Anger as school meals service is refused to Priory Youthreach

By Mary Dennehy

AN EDUCATIONAL centre for young people in Tallaght village has been refused the school meals programme for a third year running, despite more than half of its student coming from disadvantaged com-munities.

Priory Youthreach offers a supportive and structured education programme for young people between the ages of 15 and 20 years who, early school leavers, have been excluded from main stream education for a variety of personal and social reasons. 

Priory Youthreach Paul Curtis 14022017

As part of the programme, which covers basic subjects such as maths, English and computers, students also received a national training certificate in food and nutrition, with different groups taking it in turn to prepare the breakfasts and lunches for the school each day.

Priory Youthreach co-ordinator Paul Curtis told The Echo: “Alongside teaching the young people life skills such as cooking and nutrition in a functional kitchen, providing breakfasts and lunches also ensures that young people are not going through the day hungry and that they have energy for the day.

“Some of the young people that come to us could potentially be coming to Youthreach with no food if we did not provide it.”

For the past three years Priory Youthreach has applied for funding for the school meals programme, but they have been turned down each time as it is not considered a ‘DEIS school’.

Paul told The Echo: “This is very unfair, 16 of our 28 students come from disadvantaged communities, which have DEIS status in their schools, such as Jobstown, Killinarden, Fettercairn and Brookfield. 

“The village is not classed as a DEIS area, which I am very surprised at, and as a result Priory Youthreach is spending a third of its annual budget on food, which is a huge chunk of money that could be used for the upkeep and maintenance of the building and for academic reasons.

“It’s also very unfair when Tallaght’s second Youthreach centre in Killinarden has been granted funding even though we provide the same service and take young people from across the same catchment area.”

St Mary’s primary school in Tallaght village, which lies beside Priory Youthreach, lost its disadvantage status in 2011, with the busy school incurring a huge loss in terms of funding and staffing that year.

The change in status came as a shock to the school community at the time, who believed that something didn’t add up, considering St Dominic’s national school in Mountain Park, which lies a short walk away over the Charlie O’Toole Bridge, has DEIS status.

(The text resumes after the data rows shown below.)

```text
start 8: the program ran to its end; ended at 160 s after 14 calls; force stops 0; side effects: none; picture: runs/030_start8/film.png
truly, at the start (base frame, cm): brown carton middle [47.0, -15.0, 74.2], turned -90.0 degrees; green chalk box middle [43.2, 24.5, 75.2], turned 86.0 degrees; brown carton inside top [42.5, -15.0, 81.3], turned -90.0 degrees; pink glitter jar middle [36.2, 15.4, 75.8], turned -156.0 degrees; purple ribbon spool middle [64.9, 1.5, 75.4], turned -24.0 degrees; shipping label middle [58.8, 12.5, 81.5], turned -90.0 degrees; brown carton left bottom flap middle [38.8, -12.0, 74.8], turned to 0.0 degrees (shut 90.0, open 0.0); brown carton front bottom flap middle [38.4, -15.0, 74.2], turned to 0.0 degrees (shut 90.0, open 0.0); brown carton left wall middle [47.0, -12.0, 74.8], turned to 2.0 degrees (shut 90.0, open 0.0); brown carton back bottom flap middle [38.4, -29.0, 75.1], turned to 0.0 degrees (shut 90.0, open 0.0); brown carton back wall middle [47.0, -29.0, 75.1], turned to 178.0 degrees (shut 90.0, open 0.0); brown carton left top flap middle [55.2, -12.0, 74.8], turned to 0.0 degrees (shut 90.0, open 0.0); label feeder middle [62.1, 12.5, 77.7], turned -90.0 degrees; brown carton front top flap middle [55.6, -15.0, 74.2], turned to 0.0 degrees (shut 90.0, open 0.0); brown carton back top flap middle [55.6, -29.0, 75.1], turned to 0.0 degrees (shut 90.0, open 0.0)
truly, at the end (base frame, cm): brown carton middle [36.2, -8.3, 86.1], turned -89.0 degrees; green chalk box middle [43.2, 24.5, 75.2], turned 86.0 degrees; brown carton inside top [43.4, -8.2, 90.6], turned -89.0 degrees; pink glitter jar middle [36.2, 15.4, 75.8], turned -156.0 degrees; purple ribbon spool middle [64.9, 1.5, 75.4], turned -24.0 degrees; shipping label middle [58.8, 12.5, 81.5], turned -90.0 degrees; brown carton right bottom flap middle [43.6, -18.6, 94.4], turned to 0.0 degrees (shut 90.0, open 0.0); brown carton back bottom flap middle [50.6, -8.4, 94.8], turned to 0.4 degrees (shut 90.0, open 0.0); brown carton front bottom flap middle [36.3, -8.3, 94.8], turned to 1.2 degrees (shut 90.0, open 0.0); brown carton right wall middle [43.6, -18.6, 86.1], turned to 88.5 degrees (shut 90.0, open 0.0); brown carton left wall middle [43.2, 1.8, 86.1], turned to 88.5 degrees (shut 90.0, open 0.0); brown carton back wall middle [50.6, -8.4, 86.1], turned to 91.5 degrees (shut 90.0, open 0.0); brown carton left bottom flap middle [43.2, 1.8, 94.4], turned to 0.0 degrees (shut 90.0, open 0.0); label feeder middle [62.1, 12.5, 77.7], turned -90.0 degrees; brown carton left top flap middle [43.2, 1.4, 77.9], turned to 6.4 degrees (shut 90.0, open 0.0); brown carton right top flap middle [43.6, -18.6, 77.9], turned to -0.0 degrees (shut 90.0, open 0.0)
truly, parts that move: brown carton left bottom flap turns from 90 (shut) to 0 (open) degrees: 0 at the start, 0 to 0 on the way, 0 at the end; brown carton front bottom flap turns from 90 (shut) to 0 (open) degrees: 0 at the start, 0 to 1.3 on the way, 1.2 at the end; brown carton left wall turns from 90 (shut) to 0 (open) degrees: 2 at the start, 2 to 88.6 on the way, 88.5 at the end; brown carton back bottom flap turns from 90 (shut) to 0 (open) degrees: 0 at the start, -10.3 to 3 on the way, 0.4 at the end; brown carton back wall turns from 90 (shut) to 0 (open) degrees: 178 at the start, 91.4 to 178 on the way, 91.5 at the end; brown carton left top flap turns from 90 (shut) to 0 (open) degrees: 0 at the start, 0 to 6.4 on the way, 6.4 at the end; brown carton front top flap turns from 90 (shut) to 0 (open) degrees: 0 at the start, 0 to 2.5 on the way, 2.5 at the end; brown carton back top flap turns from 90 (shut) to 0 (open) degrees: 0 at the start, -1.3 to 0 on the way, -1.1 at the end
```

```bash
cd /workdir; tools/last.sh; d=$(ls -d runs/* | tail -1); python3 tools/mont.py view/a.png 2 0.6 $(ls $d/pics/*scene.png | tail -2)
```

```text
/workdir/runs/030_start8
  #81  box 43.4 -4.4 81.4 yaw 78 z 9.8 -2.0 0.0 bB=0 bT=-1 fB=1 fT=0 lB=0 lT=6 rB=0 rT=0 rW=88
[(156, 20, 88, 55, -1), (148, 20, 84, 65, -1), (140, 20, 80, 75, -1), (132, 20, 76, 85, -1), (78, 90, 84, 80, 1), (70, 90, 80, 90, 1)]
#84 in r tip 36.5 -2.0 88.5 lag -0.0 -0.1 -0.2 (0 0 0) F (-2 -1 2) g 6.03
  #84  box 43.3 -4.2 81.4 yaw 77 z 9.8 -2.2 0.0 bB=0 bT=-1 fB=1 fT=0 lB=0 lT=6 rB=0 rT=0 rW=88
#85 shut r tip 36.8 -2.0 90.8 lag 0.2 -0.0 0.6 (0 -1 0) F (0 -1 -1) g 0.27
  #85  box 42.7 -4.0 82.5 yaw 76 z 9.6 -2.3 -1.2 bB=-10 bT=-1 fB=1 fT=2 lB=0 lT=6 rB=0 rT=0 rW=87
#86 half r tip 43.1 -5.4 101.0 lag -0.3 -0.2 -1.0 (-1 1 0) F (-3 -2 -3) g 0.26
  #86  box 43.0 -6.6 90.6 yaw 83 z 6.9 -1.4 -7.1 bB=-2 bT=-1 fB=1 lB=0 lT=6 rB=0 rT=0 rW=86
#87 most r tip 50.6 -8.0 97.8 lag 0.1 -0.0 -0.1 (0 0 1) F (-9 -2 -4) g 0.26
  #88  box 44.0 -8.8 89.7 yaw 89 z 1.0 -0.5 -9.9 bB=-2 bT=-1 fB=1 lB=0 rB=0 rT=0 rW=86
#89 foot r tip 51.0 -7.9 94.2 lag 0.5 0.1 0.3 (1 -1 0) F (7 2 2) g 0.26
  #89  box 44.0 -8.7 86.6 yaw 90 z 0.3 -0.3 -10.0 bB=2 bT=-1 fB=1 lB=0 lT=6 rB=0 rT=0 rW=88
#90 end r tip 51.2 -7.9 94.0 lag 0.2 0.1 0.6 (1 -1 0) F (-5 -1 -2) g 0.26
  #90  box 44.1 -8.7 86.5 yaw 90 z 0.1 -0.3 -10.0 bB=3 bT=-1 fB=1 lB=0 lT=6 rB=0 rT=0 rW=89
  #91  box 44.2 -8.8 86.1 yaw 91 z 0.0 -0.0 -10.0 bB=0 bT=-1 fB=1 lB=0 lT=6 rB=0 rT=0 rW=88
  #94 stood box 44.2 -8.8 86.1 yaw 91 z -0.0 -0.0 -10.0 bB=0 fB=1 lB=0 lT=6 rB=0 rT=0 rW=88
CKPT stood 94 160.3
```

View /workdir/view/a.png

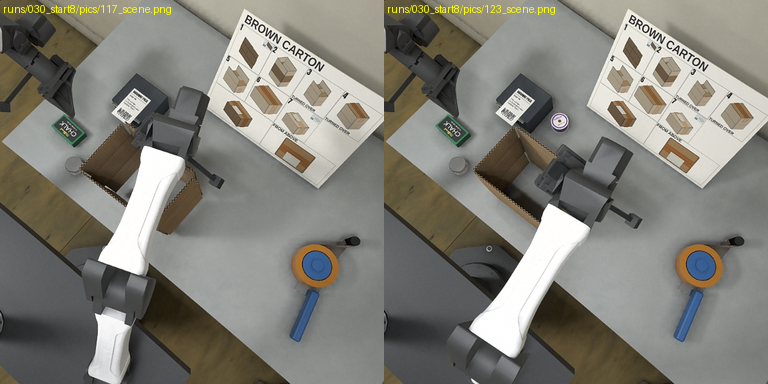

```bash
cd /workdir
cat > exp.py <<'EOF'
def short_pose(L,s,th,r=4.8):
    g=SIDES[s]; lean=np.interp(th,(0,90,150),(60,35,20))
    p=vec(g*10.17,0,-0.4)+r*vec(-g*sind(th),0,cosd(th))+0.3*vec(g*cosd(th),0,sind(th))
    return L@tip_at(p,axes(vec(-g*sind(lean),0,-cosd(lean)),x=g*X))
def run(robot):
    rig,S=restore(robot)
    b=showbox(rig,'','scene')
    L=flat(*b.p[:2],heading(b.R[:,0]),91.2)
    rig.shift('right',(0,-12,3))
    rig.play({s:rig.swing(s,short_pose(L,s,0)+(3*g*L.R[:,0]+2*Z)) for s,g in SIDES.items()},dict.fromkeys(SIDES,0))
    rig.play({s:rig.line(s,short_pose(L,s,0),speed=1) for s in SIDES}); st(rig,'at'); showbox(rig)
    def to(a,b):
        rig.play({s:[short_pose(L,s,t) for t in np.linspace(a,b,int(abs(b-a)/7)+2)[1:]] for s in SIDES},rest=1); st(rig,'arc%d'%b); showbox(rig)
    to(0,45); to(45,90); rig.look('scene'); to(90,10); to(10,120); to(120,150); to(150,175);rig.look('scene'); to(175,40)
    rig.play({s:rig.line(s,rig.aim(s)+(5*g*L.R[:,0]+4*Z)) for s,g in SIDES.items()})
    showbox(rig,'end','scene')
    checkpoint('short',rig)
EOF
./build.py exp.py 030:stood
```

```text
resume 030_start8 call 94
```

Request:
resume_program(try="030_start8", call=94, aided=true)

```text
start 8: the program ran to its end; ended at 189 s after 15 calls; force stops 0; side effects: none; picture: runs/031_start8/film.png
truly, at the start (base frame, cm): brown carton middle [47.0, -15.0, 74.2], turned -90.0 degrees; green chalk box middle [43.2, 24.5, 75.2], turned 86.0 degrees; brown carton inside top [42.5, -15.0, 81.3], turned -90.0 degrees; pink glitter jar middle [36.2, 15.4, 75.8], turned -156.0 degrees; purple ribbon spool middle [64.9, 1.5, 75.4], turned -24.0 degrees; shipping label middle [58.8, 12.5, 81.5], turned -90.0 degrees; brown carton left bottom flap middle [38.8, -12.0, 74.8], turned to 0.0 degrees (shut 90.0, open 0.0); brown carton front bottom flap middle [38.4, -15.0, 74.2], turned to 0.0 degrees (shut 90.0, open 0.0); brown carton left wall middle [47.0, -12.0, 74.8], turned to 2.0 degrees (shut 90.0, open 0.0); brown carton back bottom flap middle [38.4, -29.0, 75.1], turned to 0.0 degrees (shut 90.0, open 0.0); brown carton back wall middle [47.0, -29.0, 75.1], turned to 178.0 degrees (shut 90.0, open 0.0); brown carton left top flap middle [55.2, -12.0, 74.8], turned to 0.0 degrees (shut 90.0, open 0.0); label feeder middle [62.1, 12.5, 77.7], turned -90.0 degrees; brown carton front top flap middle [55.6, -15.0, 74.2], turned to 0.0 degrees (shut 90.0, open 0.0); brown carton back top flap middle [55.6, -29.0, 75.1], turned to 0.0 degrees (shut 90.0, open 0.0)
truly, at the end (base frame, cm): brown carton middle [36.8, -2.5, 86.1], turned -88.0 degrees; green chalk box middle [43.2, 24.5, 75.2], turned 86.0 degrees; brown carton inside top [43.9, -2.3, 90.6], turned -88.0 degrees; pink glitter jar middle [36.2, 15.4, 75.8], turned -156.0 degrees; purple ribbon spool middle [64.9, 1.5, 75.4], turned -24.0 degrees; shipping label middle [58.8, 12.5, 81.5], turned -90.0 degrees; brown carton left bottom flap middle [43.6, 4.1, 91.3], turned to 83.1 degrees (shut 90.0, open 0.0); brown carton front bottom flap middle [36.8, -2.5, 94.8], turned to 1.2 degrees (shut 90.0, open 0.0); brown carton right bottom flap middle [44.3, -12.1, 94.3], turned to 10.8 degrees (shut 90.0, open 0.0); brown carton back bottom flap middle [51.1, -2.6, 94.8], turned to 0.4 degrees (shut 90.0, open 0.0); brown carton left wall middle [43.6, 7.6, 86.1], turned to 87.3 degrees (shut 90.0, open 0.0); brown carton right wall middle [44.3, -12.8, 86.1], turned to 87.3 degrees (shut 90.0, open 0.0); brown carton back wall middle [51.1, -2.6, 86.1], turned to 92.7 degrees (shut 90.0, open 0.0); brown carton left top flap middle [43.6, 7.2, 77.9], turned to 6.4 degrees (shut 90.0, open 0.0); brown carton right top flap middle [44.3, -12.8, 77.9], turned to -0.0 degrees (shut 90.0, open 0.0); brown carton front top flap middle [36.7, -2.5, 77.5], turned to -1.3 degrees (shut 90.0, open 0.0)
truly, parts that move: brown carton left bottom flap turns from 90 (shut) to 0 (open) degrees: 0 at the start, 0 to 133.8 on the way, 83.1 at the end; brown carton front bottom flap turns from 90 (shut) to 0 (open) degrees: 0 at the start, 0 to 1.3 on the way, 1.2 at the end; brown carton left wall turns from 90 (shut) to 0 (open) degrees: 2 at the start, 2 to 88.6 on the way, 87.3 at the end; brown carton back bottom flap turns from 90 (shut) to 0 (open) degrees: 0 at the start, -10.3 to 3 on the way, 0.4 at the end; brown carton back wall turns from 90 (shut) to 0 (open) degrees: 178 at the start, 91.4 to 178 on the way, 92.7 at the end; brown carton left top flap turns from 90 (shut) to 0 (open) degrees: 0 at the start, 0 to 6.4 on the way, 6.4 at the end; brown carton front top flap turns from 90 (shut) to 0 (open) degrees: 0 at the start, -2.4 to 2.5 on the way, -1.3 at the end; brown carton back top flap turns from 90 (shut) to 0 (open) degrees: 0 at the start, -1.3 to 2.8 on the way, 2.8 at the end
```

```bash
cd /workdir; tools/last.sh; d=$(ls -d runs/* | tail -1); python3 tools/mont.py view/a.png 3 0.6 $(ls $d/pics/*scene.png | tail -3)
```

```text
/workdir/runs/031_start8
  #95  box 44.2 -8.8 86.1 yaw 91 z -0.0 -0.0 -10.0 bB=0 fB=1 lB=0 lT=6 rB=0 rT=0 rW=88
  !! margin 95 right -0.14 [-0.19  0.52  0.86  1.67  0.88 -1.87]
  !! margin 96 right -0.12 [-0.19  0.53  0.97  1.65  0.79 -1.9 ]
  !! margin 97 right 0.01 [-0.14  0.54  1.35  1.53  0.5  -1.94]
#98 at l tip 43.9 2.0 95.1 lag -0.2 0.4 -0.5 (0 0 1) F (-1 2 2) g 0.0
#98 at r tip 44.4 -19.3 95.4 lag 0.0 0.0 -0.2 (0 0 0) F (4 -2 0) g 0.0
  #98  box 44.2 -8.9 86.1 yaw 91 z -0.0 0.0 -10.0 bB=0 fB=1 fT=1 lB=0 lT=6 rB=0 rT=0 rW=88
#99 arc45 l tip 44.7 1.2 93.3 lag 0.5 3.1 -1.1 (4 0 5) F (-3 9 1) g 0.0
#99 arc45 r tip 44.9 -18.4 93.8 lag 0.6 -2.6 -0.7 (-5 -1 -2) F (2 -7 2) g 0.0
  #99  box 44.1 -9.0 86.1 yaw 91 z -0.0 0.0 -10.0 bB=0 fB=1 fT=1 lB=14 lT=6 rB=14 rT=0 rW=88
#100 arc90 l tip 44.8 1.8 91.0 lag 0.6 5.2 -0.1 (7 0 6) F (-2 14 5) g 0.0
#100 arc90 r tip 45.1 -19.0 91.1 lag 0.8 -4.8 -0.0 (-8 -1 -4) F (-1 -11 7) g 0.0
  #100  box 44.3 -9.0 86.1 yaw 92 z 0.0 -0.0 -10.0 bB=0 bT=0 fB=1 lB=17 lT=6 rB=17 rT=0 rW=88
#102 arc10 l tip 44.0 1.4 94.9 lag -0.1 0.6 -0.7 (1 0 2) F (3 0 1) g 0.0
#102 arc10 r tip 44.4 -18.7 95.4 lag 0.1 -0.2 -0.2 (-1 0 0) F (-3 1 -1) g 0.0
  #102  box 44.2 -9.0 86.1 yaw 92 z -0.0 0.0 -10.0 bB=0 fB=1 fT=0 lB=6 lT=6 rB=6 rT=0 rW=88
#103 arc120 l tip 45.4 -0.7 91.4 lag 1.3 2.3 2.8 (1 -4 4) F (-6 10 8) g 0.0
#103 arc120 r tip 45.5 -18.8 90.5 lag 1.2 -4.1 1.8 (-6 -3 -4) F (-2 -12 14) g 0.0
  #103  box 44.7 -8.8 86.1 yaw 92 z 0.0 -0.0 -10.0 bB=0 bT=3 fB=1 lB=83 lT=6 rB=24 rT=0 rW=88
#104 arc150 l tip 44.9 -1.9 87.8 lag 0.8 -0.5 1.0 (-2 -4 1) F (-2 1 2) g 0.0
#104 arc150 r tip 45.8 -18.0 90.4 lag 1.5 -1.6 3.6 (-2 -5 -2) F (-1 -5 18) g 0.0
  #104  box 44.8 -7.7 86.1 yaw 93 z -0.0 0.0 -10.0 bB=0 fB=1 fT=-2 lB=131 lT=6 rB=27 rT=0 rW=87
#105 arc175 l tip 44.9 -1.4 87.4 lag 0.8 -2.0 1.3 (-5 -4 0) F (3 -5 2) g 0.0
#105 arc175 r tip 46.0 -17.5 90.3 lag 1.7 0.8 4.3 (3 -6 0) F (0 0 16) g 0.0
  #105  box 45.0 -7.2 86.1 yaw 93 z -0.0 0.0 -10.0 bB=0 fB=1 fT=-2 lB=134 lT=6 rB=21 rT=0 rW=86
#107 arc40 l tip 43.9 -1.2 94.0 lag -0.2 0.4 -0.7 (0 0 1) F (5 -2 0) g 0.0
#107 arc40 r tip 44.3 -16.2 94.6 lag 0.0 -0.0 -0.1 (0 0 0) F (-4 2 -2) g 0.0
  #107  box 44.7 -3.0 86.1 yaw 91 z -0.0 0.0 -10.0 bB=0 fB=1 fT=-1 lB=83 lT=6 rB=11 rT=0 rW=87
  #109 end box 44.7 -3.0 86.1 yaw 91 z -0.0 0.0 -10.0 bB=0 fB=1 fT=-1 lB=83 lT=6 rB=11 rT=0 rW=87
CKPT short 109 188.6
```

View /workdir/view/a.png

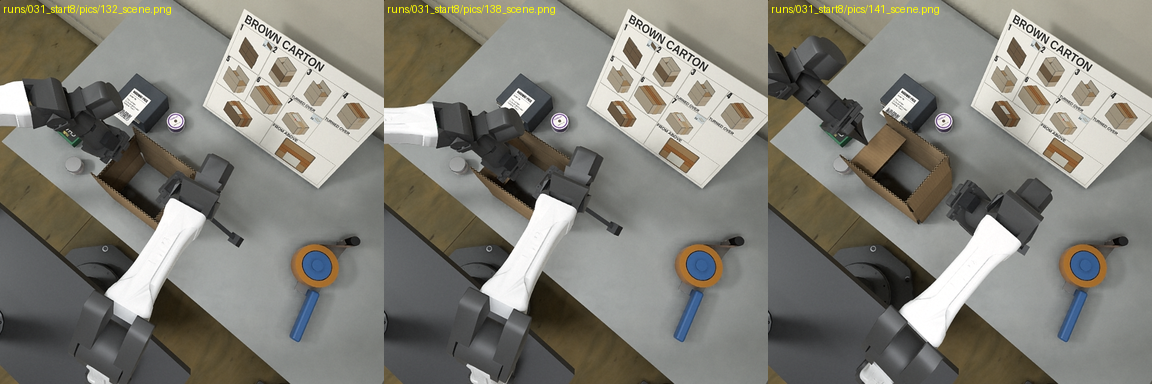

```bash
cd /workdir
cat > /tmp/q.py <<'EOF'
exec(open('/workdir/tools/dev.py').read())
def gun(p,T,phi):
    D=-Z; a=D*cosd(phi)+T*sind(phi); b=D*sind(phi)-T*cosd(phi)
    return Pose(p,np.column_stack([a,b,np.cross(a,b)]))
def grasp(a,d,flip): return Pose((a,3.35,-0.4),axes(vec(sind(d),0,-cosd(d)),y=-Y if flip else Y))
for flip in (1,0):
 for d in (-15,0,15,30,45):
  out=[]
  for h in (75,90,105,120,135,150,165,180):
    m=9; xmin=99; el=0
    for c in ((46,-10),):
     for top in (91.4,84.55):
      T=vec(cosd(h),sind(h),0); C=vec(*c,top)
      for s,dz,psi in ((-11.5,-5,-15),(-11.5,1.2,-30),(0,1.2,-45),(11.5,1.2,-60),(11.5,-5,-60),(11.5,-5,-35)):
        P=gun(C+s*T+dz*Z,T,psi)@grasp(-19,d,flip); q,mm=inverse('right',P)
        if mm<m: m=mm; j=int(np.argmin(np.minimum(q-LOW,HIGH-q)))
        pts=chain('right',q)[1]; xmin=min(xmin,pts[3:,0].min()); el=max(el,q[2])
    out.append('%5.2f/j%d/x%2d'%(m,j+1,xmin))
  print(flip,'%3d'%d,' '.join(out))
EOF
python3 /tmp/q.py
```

Local Sinn Féin TD Sean Crowe has been supporting Priory Youthreach in their application.

In response to a par-liamentary question Deputy Crowe lodged, the Minister for Social Protection Leo Varadkar wrote: “As the centre [Priory Youthreach] is not a DEIS school it was not considered for funding for the current academic year and this information was communicated to the organisation’s Co-ordinator.

“Officials in my Department are engaging with colleagues in the Department of Education and Skills in examining options regarding the provision of the additional funding to schools for the next school year.

“Priority will be provided to those schools where there is most need and the availability of funding for Youthreach centres can only be considered in the context of the take-up of the support by these schools.”

On reading the Minister’s response, which included information on the €42 million which benefited more than 200,000 children last year through the school meals programme, Paul said: “It’s all very well for the Minister to be quoting statistics back at us but the whole thing just doesn’t make sense and we will continue to appeal this and will be writing to all of our local representatives for support.”